Sejurus kemudian, kami sudah duduk di lantai, menghadapi mangkuk masing-masing. Hal yang kami bahas tidak ada yang melewati batas. Hanya berputar pada perbincangan akademis saja, seperti Aruna menceritakan karya tulis ilmiah yang sedang dia kerjakan atau ujian demi ujian yang harus dia lewati dan juga menceritakan sertifikasi keperawatan yang akan dia urus untuk bisa bekerja di rumah sakit. 

Dari penjelasan Aruna, aku baru mengetahui bahwa dia tidak langsung melanjutkan kuliah setelah lulus SMA. Selama setahun, dia membantu ibu panti. Itulah mengapa, meskipun kami seumuran, Aruna masih berada di semester lima. Dia terburu-buru menyelesaikan karya tulis ilmiah karena kampusnya hanya memberikan waktu hingga enam semester saja; jika tidak lulus dalam waktu tersebut, dia akan dinyatakan gagal dan tidak diberi kesempatan penambahan waktu.
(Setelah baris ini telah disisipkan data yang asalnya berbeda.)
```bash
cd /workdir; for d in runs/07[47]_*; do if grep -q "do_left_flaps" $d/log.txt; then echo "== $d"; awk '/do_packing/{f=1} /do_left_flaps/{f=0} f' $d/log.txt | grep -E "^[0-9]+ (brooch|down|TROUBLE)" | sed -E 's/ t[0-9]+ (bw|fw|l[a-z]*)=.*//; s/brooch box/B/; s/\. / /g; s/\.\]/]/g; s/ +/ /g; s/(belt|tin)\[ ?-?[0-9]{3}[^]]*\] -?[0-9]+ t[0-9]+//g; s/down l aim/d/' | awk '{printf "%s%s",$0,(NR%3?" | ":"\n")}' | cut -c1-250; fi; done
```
Saat giliranku, dia mulai bertanya tentang semua hal, mulai dari kuliah, kesibukan, bahkan Ares. Aruna mengatakan dia bertemu Ares saat aku pulang ke Bogor karena Bapak meninggal. Menurut Aruna, Ares terlihat gusar. Setelah mendengar berita itu dia segera berlari turun. “Wajahnya tegang pas aku ceritain kamu pulang karena Bapak meninggal. Langsung balik badan, lari. Mungkin nyusulin kamu,” ujar Aruna. Ya, aku tahu temanku itu, si playboy cap kacang itu, walau terlihat acuh tak acuh bahkan cenderung serampangan tapi dia memiliki perasaan yang halus. 

Kami terus bercerita tanpa membahas lagi panti asuhan karena topik itu sepertinya tidak menyenangkan bagi Aruna. Mungkin nanti, jika saatnya sudah tepat, Aruna akan bercerita lebih banyak tanpa perlu diminta. Aku hanya berharap bisa membuat saat itu datang lebih cepat.

Aruna menanyakan apa yang kukerjakan untuk tugas akhir. Maka mulai kuceritakan proyek motion graphic tentang kemacetan di Jakarta. 

“Aku harus keluar di jam-jam macet untuk ngambil footage,” kataku.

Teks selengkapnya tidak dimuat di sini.